Organisation des mouillages et sensibilisation des usagers

« Si le projet aboutit, le Parc national pourra intégrer le marché carbone en tant que bénéficiaire et ainsi financer les aménagements prévus dans le cadre de son schéma global de mouillage, ainsi que les actions de surveillance et de gestion permettant une protection efficace de l ‘ herbier », précise François Bland.

Parmi les aménagements prévus, des bouées d’amarrage positionnées hors des herbiers, des zones dans le mouillage sera strictement interdit. Lorsque qu’il n’y aura pas d’autre solution, des ancrages écologiques y seront installés pour ne pas les impacter », continue-t-il.

Un certain nombre de balises sera également mis en place afin de délimiter les zones de fonds de Calanques, où le mouillage des bateaux sera également interdit « et nous serons amenés à renforcer l’effort de surveillance et de sensibilisation des publics, afin de faire passer les bonnes pratiques aux plaisanciers.
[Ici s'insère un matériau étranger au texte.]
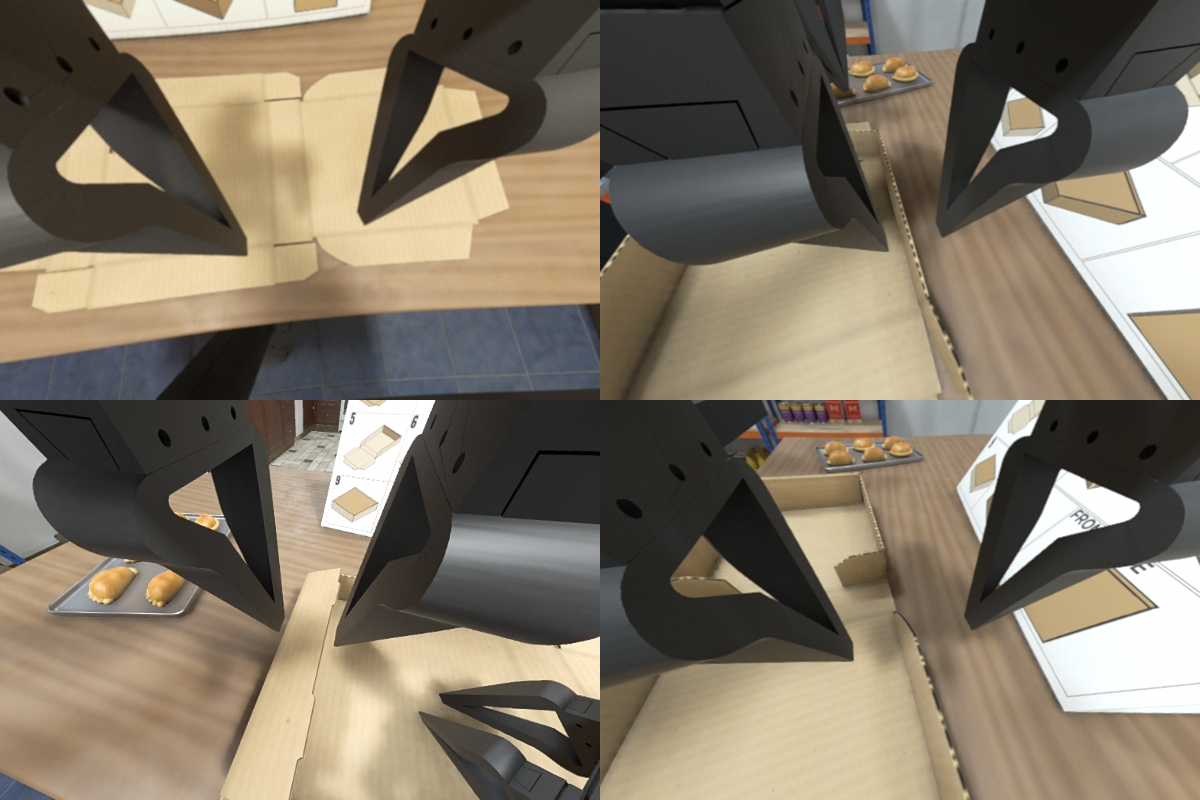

Autant de mesures concrètes qui vont prochainement s’intensifier pour protéger l’environnement de l’herbier », rapporte François Bland.

Les résultats du projet attendus en début d’année 2022

La méthodologie développée dans le Parc des calanques sera rédigée et soumise à la Direction générale de l’énergie et du climat (DGEC) du ministère de la Transition écologique et solidaire (MTES), afin d’être validée et certifiée dans le cadre du Label bas-carbone. Elle pourra ensuite être reproduite sur d’autres types d’herbiers afin de lutter contre le réchauffement climatique. Les résultats de cette méthodologie seront diffusés en début d’année 2022 et les fruits du projet sont attendus dans la foulée.